SI Partners Subsidiaries
Both SI Partners and ConocoPhillips have provided guarantees relating to their respective affiliate’s commitment to make its pro rata equity share of capital contributions to fund 110% of the development budget of the PA LNG Phase 1 project, in an aggregate amount of up to $9.0 billion. SI Partners’ guarantee covers 70% of this amount plus enforcement costs of its guarantee. As of March 31, 2026, an aggregate amount of $2.7 billion has been paid by SI Partners’ subsidiary in satisfaction of its commitment to fund its portion of the development budget of the PA LNG Phase 1 project.
EARNINGS PER COMMON SHARE
Basic EPS is calculated by dividing earnings attributable to common shares by the weighted-average number of common shares outstanding for the period. Diluted EPS includes the potential dilution of common stock equivalent shares that could occur if securities or other contracts to issue common stock were exercised or converted into common stock.
EARNINGS PER COMMON SHARE COMPUTATIONS
(Dollars in millions, except per share amounts; shares in thousands)

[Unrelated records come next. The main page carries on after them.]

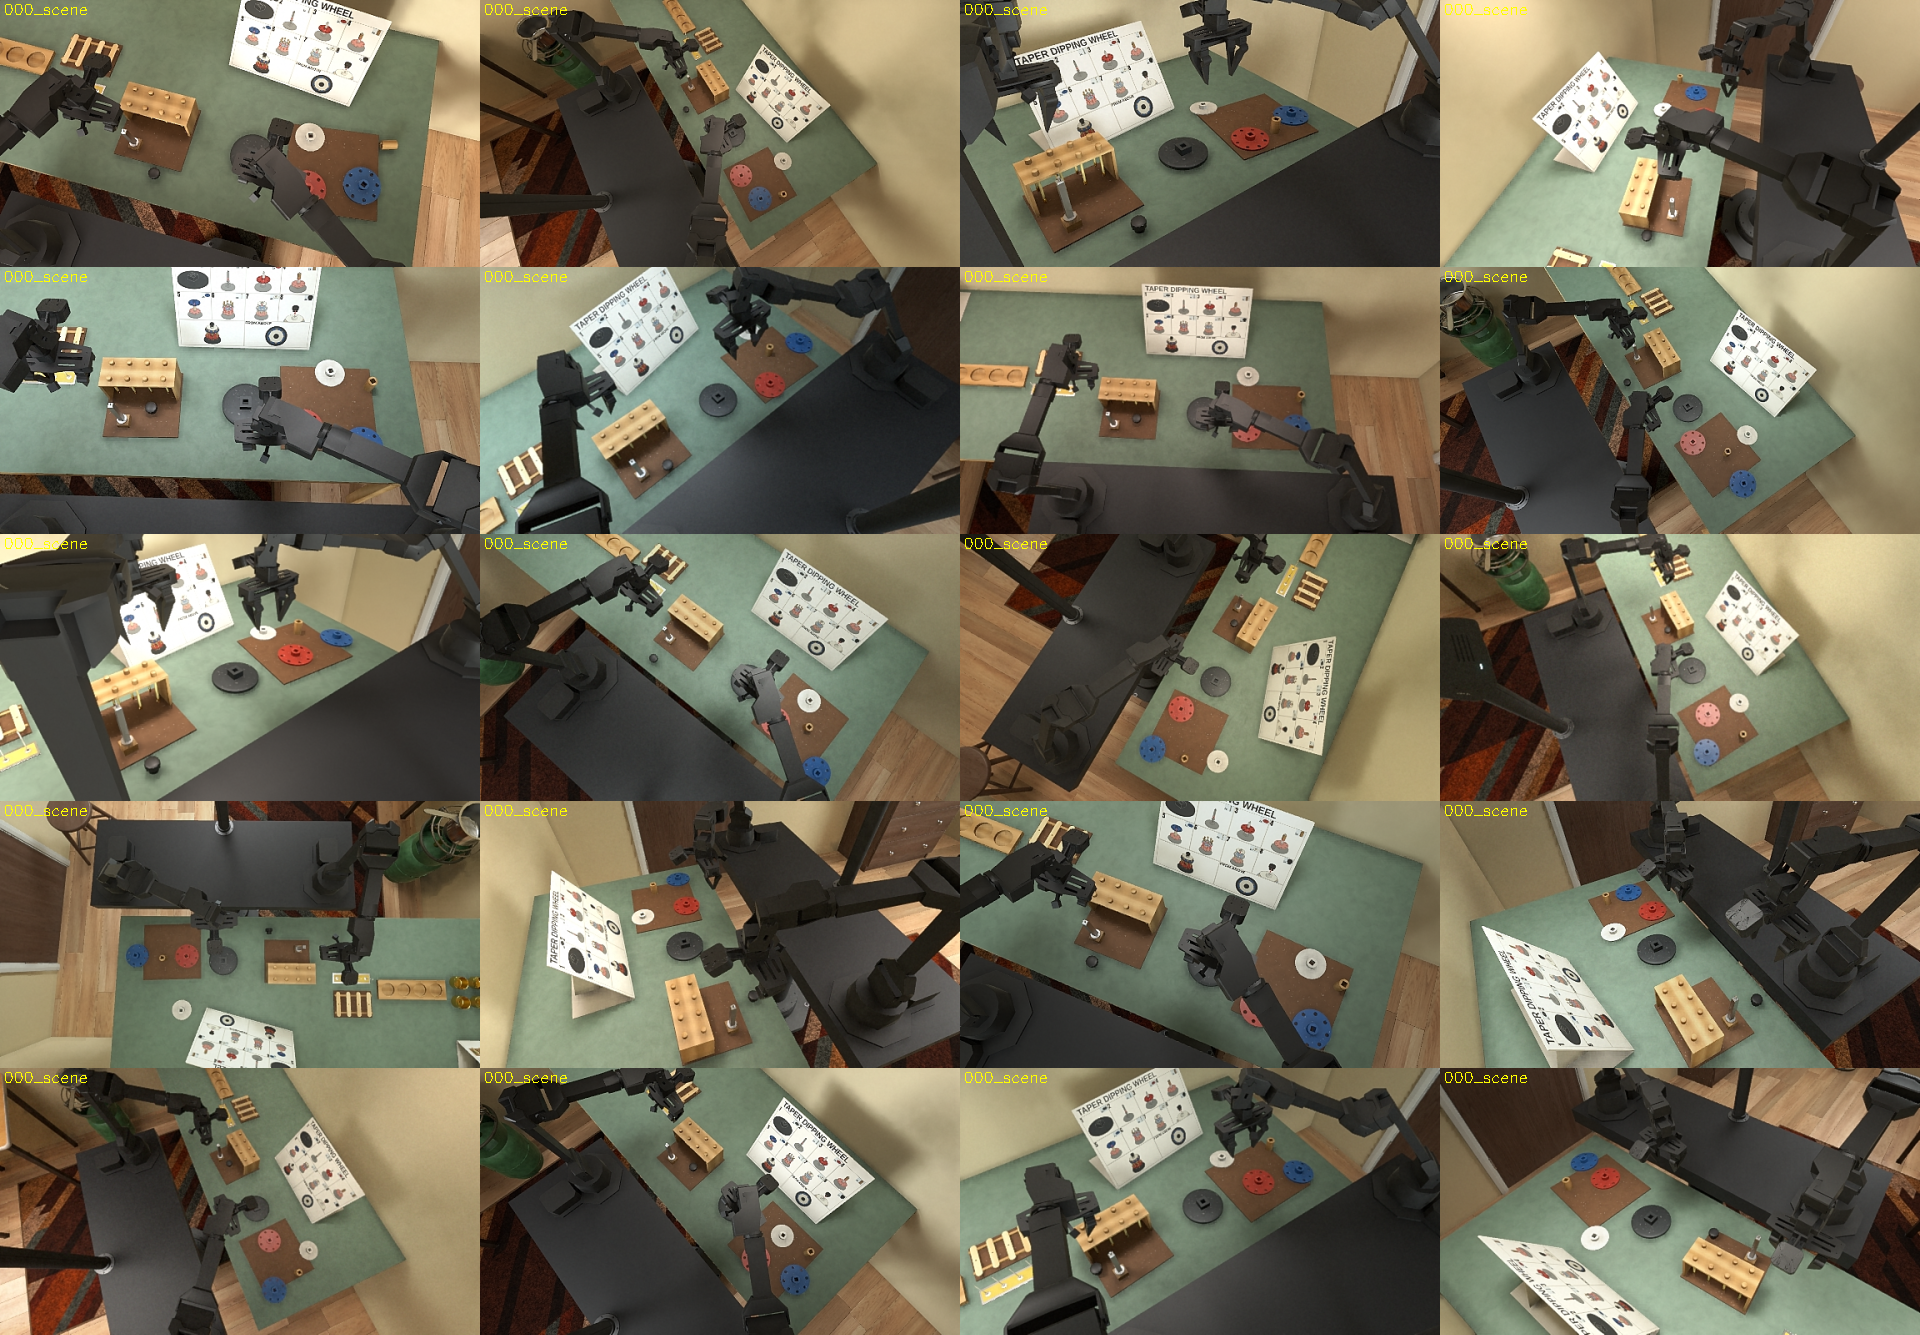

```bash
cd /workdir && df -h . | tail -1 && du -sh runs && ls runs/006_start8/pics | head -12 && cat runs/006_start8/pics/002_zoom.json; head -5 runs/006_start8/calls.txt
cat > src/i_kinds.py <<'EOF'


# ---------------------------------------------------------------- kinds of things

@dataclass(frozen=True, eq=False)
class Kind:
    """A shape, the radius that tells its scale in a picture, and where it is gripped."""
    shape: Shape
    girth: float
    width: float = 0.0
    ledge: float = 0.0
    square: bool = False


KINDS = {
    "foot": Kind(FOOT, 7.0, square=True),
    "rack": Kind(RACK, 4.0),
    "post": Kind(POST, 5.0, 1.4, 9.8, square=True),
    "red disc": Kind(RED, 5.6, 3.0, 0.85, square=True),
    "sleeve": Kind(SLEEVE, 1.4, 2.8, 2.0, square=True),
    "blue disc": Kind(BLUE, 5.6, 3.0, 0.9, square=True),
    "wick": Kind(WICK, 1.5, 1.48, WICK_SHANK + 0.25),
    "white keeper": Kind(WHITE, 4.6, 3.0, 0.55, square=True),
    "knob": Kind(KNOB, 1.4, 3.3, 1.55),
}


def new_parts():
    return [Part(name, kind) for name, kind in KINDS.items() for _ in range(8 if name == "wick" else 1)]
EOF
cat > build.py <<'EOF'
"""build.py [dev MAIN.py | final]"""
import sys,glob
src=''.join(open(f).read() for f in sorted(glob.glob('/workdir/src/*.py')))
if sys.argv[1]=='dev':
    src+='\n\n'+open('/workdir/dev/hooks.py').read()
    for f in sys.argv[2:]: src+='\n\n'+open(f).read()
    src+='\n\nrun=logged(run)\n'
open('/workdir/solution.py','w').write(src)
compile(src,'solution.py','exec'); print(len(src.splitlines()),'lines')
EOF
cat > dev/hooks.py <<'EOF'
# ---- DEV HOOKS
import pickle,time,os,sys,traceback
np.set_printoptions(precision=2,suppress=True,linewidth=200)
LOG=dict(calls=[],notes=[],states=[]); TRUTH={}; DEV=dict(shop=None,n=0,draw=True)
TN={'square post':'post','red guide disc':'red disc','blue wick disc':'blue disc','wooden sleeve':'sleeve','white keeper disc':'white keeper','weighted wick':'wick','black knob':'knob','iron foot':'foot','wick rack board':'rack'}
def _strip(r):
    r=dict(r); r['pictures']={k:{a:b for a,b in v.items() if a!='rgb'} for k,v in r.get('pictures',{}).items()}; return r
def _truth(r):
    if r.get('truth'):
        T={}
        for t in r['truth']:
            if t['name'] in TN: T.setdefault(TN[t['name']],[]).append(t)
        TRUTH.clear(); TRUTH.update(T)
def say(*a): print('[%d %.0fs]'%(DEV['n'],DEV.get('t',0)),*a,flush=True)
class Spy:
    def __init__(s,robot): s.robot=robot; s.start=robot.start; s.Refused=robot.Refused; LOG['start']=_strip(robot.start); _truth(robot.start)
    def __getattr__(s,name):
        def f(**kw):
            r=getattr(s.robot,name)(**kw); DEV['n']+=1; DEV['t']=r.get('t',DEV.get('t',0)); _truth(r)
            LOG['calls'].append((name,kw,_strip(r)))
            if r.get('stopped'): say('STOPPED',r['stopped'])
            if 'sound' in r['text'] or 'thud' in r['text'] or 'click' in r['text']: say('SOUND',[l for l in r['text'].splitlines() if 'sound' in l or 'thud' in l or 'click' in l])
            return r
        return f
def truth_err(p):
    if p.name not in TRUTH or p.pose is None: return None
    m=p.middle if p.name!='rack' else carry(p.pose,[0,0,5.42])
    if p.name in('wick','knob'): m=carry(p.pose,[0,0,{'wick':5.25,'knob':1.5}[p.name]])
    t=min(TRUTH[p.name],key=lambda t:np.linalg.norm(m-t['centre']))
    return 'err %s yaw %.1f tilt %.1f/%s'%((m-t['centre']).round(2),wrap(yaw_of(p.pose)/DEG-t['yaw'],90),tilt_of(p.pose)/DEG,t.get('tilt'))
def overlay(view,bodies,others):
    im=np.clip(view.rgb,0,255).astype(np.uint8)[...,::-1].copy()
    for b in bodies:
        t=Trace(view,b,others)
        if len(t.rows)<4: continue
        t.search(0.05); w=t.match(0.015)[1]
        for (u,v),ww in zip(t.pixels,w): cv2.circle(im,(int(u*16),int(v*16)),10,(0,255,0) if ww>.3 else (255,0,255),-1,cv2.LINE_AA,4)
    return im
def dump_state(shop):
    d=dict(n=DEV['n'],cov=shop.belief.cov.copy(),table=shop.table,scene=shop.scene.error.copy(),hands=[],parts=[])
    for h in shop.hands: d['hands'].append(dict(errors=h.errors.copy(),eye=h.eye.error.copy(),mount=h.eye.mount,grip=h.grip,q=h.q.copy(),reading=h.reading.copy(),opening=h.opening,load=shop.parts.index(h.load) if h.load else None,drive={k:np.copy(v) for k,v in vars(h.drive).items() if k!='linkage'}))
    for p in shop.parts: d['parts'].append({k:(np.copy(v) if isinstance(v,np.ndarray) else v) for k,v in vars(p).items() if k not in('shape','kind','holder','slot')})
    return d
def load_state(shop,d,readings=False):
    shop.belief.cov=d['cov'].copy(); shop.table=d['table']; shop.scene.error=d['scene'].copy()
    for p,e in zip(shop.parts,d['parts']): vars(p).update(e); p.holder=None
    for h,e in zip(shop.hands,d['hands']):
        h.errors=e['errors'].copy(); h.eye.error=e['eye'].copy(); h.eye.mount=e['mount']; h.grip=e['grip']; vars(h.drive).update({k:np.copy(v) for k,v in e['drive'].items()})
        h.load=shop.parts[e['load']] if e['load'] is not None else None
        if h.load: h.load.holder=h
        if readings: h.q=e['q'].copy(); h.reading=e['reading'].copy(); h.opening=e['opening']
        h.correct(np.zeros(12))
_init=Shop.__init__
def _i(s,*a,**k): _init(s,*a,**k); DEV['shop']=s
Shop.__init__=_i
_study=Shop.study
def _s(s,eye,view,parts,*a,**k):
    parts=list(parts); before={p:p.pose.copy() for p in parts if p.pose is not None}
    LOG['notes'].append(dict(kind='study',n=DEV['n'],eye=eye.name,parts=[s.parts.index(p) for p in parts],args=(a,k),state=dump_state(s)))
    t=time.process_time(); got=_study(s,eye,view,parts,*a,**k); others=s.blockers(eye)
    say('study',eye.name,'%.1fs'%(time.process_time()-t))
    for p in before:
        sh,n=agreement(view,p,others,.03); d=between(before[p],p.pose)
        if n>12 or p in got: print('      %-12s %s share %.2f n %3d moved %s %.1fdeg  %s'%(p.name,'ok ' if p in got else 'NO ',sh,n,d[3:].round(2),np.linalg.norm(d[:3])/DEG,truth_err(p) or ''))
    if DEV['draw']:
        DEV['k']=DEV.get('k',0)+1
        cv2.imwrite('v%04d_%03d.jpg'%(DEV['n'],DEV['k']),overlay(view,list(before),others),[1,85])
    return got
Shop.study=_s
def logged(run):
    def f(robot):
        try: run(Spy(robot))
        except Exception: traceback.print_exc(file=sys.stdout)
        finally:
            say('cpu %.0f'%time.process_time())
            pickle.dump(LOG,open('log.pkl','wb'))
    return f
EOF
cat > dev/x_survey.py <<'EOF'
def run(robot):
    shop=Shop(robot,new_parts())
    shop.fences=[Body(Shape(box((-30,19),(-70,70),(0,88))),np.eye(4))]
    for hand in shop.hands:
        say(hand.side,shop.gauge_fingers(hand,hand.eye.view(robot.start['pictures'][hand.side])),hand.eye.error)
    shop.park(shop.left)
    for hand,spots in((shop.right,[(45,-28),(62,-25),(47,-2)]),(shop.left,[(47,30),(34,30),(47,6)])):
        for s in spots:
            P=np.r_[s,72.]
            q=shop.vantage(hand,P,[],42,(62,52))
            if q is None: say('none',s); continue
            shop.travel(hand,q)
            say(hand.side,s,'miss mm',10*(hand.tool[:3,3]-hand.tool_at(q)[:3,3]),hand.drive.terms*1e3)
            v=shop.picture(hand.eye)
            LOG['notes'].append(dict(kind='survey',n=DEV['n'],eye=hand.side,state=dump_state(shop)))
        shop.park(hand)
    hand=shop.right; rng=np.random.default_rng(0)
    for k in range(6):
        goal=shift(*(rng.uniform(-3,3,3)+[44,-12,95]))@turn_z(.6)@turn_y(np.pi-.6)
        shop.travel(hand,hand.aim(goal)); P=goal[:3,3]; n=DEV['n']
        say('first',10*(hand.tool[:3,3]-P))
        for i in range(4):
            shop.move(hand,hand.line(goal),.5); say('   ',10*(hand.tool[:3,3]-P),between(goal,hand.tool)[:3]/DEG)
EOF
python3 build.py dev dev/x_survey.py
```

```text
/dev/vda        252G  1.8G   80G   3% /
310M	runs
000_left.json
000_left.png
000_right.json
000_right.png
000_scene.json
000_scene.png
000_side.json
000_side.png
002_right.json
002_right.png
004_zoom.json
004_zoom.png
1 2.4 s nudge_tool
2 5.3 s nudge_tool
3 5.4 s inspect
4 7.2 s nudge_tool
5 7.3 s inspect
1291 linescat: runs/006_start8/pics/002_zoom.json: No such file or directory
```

 Three months ended March 31,
 20262025
Sempra:
Numerator:  
Earnings attributable to common shares$1,037 $906 
Denominator:  
Weighted-average common shares outstanding for basic EPS(1)
653,589 651,992 
Dilutive effect of common shares sold forward482 — 
Dilutive effect of stock options and RSUs(2)
1,417 1,026 
Weighted-average common shares outstanding for diluted EPS655,488 653,018 
EPS:
Basic$1.59 $1.39 
Diluted$1.58 $1.39 
(1)    Includes 385 and 516 fully vested RSUs held in our deferred compensation plan in the three months ended March 31, 2026 and 2025, respectively. These fully vested RSUs are included in weighted-average common shares outstanding for basic EPS because there are no conditions under which the corresponding shares will not be issued.
(2)    Due to market fluctuations of both Sempra common stock and the comparative indices used to determine the vesting percentage of our total shareholder return performance-based RSUs, which we discuss in Note 14 of the Notes to Consolidated Financial Statements in the Annual Report, dilutive RSUs may vary widely from period-to-period.
The potentially dilutive impact from stock options and RSUs is calculated under the treasury stock method. Under this method, proceeds based on the exercise price and unearned compensation are assumed to be used to repurchase shares on the open market at the average market price for the period, reducing the number of potential new shares to be issued and sometimes causing an antidilutive effect. The computation of diluted EPS for the three months ended March 31, 2026 and 2025 excludes 561,740 and 522,283 potentially dilutive shares, respectively, because to include them would be antidilutive for the period. However, these shares could potentially dilute basic EPS in the future.
The potentially dilutive impact from the forward sale of our common stock pursuant to the forward sale agreements that we discuss above is reflected in our diluted EPS calculation using the treasury stock method. We anticipate there will be a dilutive effect on our EPS when the average market price of our common stock shares is above the applicable adjusted forward price, subject to increase or decrease based on the overnight bank funding rate, less a spread, and subject to decrease by amounts related to expected dividends on shares of our common stock during the term of the forward sale agreements. Additionally, if we decide to physically settle or net share settle the forward sale agreements, delivery of our shares to the forward purchasers on any such physical settlement or net share settlement of the forward sale agreements would result in dilution to our EPS.
In January 2026, pursuant to Sempra’s share-based compensation plans, the Compensation and Talent Development Committee of Sempra’s board of directors granted 568,052 nonqualified stock options, 435,890 performance-based RSUs and 181,488 service-based RSUs.
We discuss share-based compensation plans and related awards and the terms and conditions of Sempra’s equity securities further in Notes 13 and 14 of the Notes to Consolidated Financial Statements in the Annual Report.